Application of density functional theory for evaluating the mechanical properties and structural stability of dental implant materials

Abstract

Abstract Background Titanium is a commonly used material for dental implants owing to its excellent biocompatibility, strength-to-weight ratio, corrosion resistance, lightweight nature, hypoallergenic properties, and ability to promote tissue adhesion. However, alternative materials, such as titanium alloys (Ti–Al-2 V) and zirconia, are available for dental implant applications. This study discusses the application of Density Functional Theory (DFT) in evaluating dental implant materials' mechanical properties and structural stability, with a specific focus on titanium (Ti) metal. It also discusses the electronic band structures, dynamic stability, and surface properties. Furthermore, it presents the mechanical properties of Ti metal, Ti–Al-2 V alloy, and zirconia, including the stiffness matrices, average properties, and elastic moduli. This research comprehensively studies Ti metal's mechanical properties, structural stability, and surface properties for dental implants. Methods We used computational techniques, such as the CASTEP code based on DFT, GGA within the PBE scheme for evaluating electronic exchange–correlation energy, and the BFGS minimization scheme for geometry optimization. The results provide insights into the structural properties of Ti, Ti–Al-2 V, and zirconia, including their crystal structures, space groups, and atomic positions. Elastic properties, Fermi surface analysis, and phonon studies were conducted to evaluate the tensile strength, yield strength, ductility, elastic modulus, Poisson's ratio, hardness, fatigue resistance, and corrosion resistance.
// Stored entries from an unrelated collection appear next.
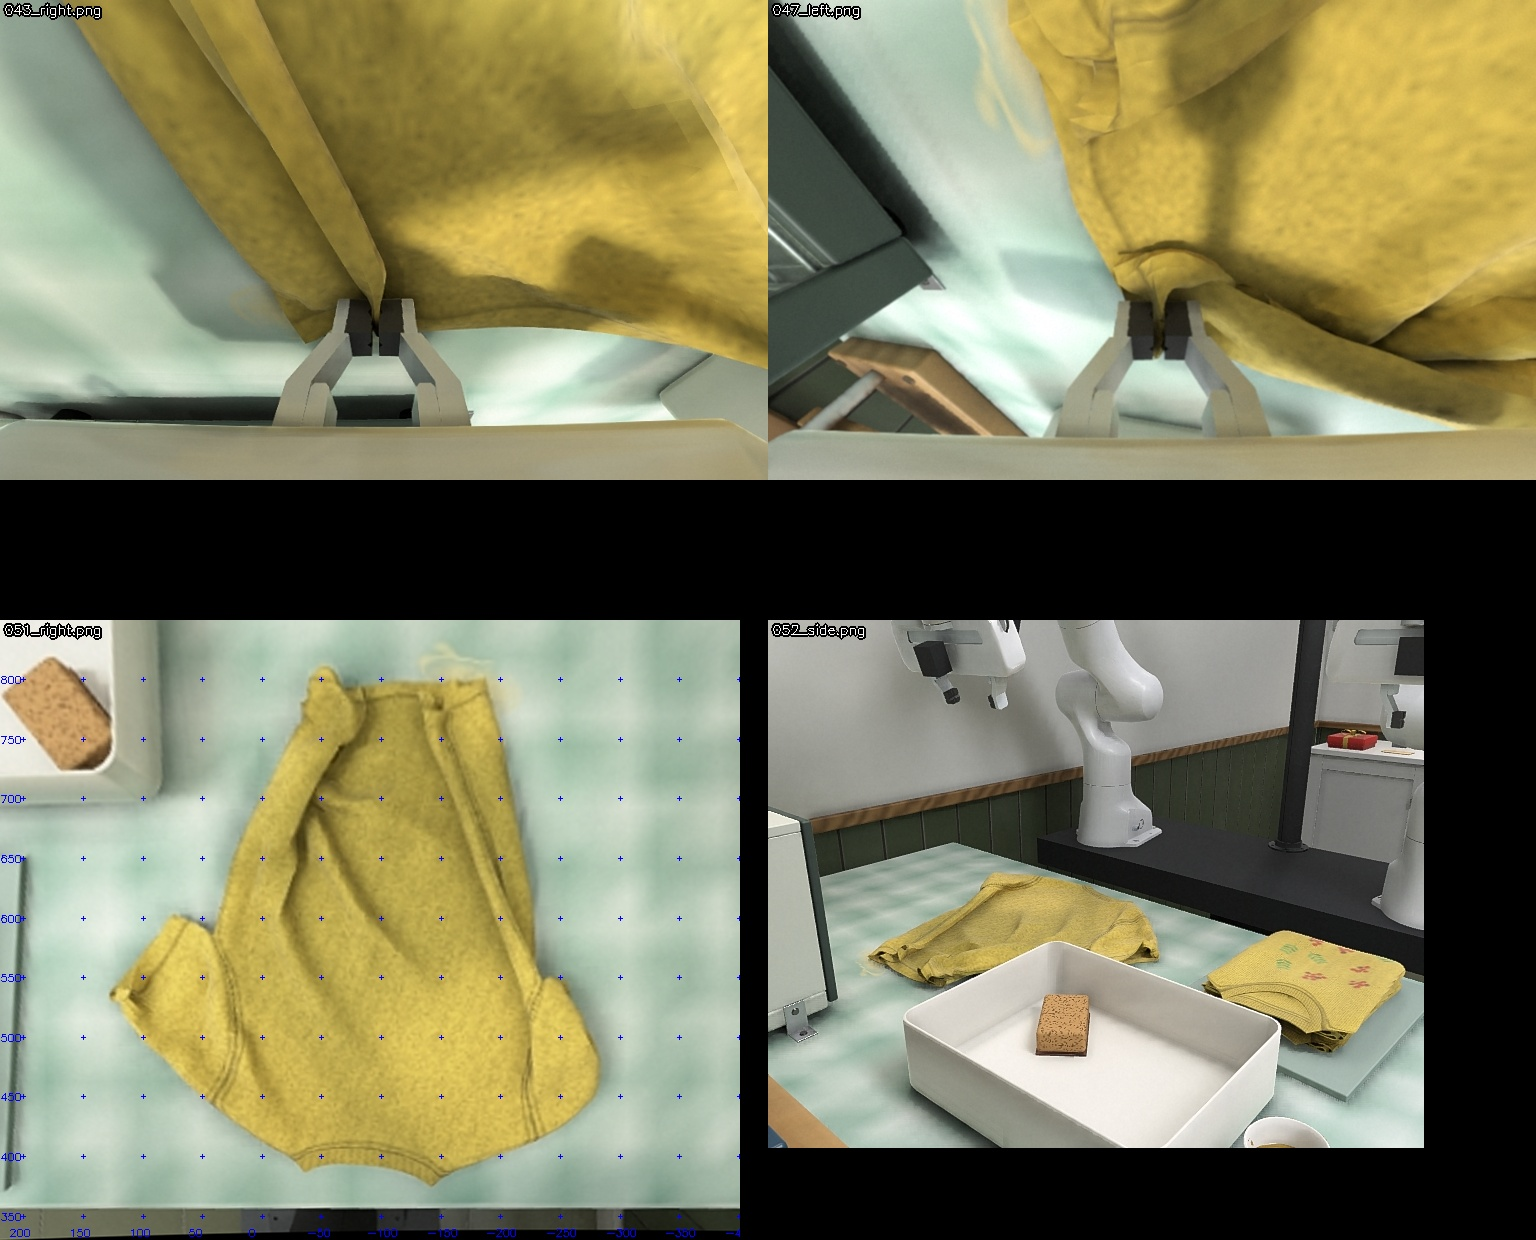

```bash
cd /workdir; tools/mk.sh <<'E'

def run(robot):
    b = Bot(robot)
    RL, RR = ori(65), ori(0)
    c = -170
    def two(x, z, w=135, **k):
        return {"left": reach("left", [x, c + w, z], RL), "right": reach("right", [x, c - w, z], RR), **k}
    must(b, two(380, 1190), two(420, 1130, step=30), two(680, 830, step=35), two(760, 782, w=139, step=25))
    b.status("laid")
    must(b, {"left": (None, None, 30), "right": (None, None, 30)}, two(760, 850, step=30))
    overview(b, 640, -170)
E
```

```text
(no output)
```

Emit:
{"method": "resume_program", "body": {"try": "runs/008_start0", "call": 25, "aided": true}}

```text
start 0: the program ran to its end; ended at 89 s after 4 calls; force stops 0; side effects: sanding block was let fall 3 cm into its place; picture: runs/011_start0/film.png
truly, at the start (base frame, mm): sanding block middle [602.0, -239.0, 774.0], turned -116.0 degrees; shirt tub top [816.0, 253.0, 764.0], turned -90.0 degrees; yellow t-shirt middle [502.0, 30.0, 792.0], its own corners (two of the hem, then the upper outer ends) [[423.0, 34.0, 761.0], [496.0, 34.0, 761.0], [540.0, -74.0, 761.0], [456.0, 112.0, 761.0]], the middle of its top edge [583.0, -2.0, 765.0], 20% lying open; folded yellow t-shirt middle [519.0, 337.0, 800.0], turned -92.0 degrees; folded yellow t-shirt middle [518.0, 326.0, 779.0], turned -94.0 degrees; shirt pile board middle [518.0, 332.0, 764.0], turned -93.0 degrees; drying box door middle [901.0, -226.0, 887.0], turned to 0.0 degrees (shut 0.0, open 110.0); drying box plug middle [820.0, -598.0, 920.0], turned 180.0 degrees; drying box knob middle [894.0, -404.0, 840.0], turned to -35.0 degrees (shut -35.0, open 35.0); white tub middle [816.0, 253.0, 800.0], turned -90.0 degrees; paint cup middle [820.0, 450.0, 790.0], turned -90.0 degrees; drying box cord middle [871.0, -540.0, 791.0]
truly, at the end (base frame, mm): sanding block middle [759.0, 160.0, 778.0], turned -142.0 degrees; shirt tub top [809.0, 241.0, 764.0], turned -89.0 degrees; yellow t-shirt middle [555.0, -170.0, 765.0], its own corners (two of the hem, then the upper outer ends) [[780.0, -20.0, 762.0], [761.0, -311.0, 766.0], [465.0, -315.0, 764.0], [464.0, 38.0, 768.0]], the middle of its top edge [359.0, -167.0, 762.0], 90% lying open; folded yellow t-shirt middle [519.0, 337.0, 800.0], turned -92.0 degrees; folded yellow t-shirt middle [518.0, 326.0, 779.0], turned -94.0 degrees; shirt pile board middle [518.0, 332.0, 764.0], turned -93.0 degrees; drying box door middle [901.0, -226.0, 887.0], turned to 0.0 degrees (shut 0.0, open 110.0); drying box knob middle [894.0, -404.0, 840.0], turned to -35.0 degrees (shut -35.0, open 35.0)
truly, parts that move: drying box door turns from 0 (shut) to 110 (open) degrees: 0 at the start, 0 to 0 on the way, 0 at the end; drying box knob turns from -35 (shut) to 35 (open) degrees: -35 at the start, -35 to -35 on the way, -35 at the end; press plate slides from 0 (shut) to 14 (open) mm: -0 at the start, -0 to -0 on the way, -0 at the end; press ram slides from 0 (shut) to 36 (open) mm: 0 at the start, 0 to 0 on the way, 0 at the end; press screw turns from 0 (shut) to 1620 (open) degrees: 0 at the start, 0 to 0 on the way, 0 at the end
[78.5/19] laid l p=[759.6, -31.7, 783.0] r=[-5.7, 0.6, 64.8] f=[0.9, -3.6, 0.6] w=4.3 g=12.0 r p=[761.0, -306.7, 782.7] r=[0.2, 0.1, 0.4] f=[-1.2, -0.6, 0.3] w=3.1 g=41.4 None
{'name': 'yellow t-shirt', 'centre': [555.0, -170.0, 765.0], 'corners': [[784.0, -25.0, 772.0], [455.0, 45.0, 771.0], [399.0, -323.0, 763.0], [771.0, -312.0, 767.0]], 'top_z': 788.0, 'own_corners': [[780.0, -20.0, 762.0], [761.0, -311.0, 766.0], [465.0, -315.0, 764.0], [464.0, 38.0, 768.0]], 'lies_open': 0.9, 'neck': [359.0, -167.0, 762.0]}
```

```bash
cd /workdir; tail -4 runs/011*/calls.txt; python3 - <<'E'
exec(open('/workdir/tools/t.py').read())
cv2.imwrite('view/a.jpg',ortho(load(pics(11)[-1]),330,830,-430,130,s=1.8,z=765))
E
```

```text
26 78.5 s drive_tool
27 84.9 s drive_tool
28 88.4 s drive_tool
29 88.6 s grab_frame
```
Results The findings were compared with those of Ti–Al-2 V and zirconia to assess the advantages and limitations of each material for dental implant applications. This study demonstrates the application of DFT in evaluating dental implant materials, focusing on titanium, and provides valuable insights into their mechanical properties, structural stability, and surface characteristics. Conclusions The findings of this study contribute to the understanding of dental implant material behavior and aid in the design of improved materials with long-term biocompatibility and stability in the oral environment.